The Village Voice wrote that Timbaland & Magoo "bring hiphop back to its party-arty roots, creating something fun and fabulous in the hotel-motel-Holiday Inn tradition... These jesters aren't interested in keeping it real: They know much more creativity goes into making it surreal."

Professional ratings
Review scores
| Source | Rating |
| AllMusic | Star |
| Robert Christgau | A− |
| Entertainment Weekly | B |
| Spin | 8/10 |

==Track listing==

- Sample credits
- Track 1 contains a sample of "The Rain (Supa Dupa Fly)" by Melissa "Missy" Elliott
- Track 14 contains a sample of the Knight Rider theme by Glen A. Larson and Stu Phillips

| No. | Title | Writer(s) | Producer(s) | Length |
|---|---|---|---|---|
| 1. | "Beep Beep" | Timothy Mosley; Melissa Elliott; | Timbaland | 4:17 |
| 2. | "Feel It" | Mosley | Timbaland | 5:07 |
| 3. | "Up Jumps da Boogie" (featuring Missy "Misdemeanor" Elliott and Aaliyah) | Mosley; Melvin Barcliff; Elliott; Rod Temperton; | Timbaland | 5:00 |
| 4. | "Clock Strikes" | Mosley; Barcliff; | Timbaland | 4:51 |
| 5. | "15 After Da Hour" | Mosley; Barcliff; | Timbaland | 4:08 |
| 6. | "Ms.

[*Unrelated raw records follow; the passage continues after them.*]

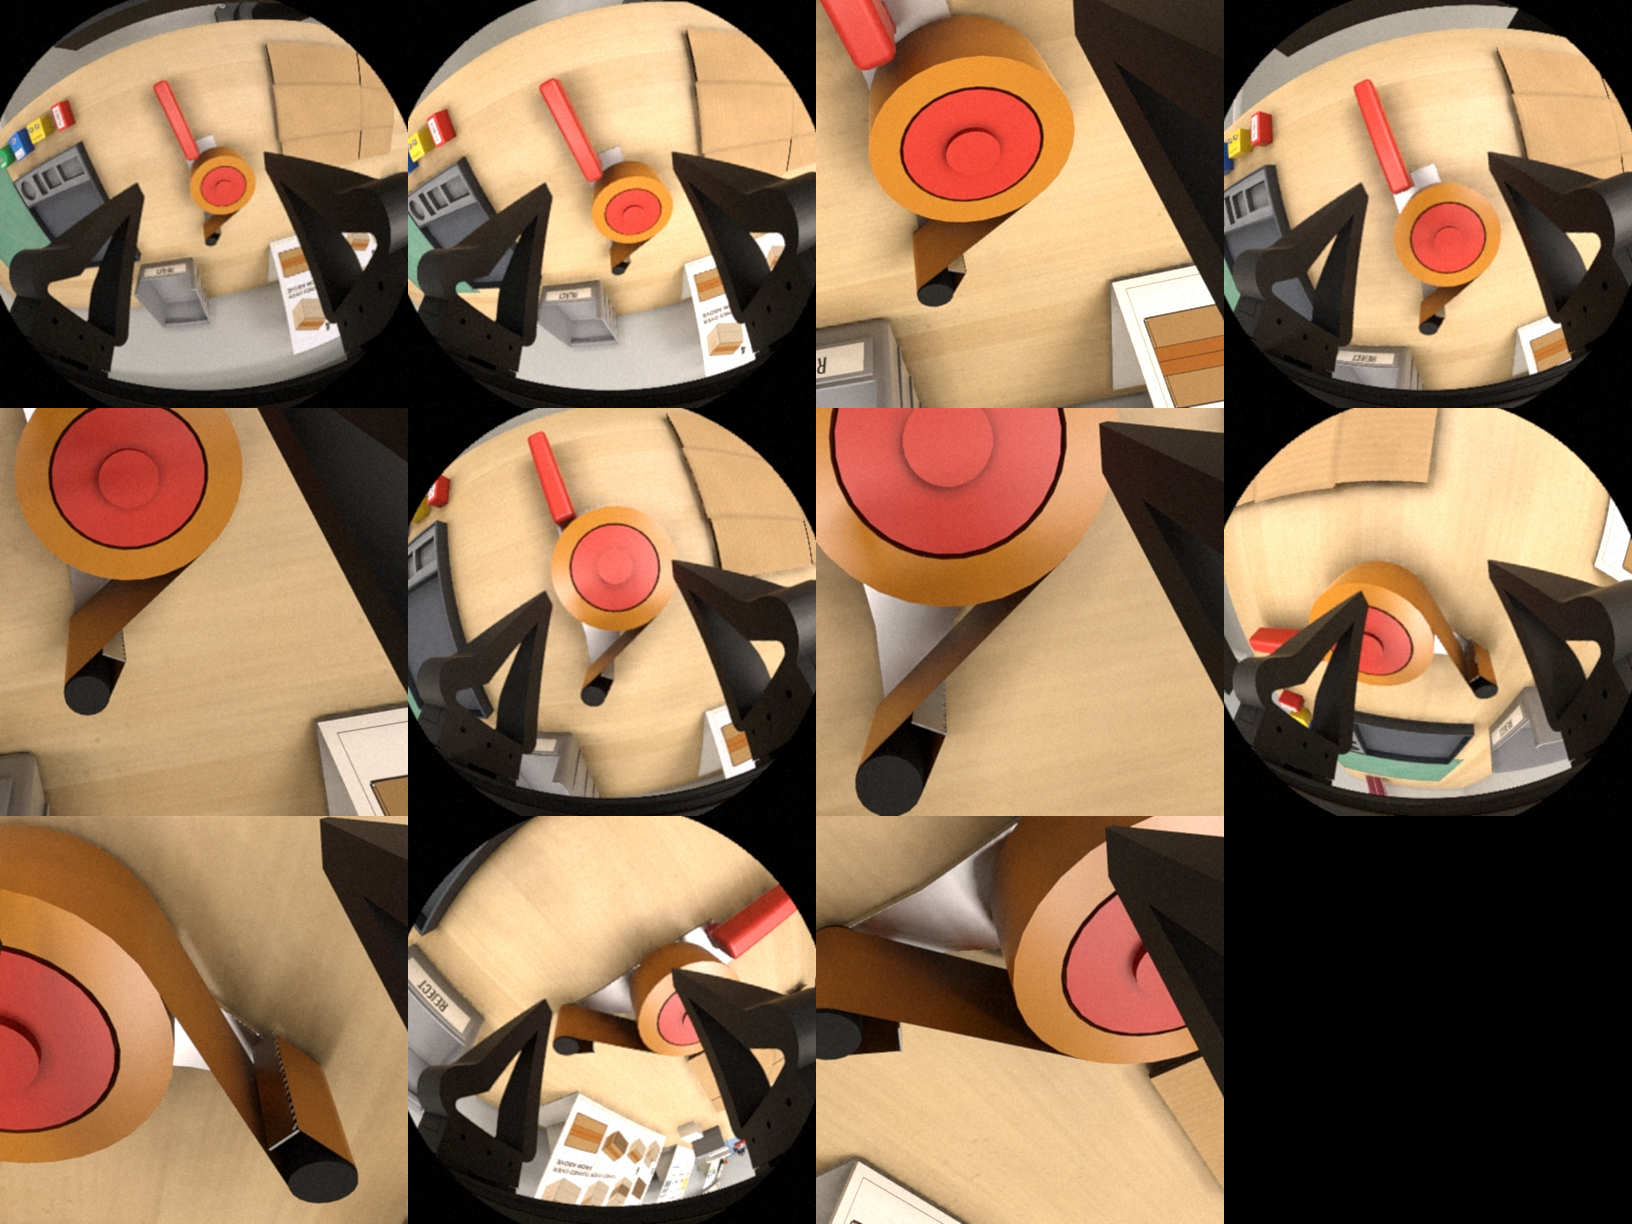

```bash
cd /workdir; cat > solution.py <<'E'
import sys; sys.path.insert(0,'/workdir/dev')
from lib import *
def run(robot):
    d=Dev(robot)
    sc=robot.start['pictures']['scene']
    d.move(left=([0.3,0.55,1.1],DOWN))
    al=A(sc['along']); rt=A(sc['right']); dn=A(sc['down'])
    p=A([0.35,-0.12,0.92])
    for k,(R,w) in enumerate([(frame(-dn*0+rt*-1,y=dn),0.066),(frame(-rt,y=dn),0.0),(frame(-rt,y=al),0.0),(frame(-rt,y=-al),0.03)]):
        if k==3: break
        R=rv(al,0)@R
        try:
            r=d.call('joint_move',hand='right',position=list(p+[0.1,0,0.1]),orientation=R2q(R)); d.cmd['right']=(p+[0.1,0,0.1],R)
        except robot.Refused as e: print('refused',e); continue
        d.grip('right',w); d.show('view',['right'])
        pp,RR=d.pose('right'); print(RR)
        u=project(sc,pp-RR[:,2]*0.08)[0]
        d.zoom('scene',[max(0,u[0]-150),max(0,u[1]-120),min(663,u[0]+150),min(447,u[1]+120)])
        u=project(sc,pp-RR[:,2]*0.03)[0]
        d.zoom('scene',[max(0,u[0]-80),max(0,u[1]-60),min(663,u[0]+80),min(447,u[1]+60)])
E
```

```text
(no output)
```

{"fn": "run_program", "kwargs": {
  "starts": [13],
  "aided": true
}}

Parker (Interlude)" (featuring Love Jon) | Mosley | Timbaland | 0:44 |
| 7. | "Luv 2 Luv U (Remix)" (featuring Shaunta Montgomery and Playa) | Mosley; Barcliff; Stephen Garrett; | Timbaland | 6:41 |
| 8. | "Luv 2 Luv U" (featuring St. Nick and Playa) | Mosley; Barcliff; Garrett; | Timbaland | 4:27 |
| 9. | "Smoke In Da Air" (featuring Playa) | Mosley; Barcliff; Garrett; | Timbaland | 4:17 |
| 10. | "Intro Buddha (Interlude)" (featuring Buddha Brother, Big B and DJ Law) | Mosley | Timbaland | 1:49 |
| 11. | "Peepin' My Style" | Mosley; Barcliff; | Timbaland | 4:54 |
| 12. | "Writtin' Rhymes" | Mosley; Barcliff; Troy Mitchell; | Timbaland | 4:33 |
| 13. | "Deep in Your Memory" | Mosley; Barcliff; | Timbaland | 3:35 |
| 14. | "Clock Strikes" (Remix) | Mosley; Barcliff; Glen Larson; Stu Phillips; | Timbaland | 3:43 |
| 15. | "Sex Beat (Interlude)" | Mosley | Timbaland | 1:45 |
| 16. | "Man Undercover" (featuring Aaliyah) | Mosley; Barcliff; Elliott; | Timbaland | 4:41 |
| 17. | "Joy" (featuring Ginuwine and Playa) | Mosley; Barcliff; Jawaan Peacock; Garrett; | Timbaland; Smokey; | 4:55 |
| 18. | "Up Jumps da Boogie (Remix)" (featuring Missy "Misdemeanor" Elliott) | Mosley; Elliott; Temperton; | Timbaland | 5:01 |
| Total length: |  |  |  | 1:14:20 |

==Charts==

Chart performance for Welcome to Our World
| Chart (1997) | Peak position |
|---|---|
| US Billboard 200 | 33 |
| US Top R&B/Hip-Hop Albums (Billboard) | 9 |

==Certifications==

| Region | Certification | Certified units/sales |
| United States (RIAA) | Platinum | 1,000,000^{^} |
^{^} Shipments figures based on certification alone.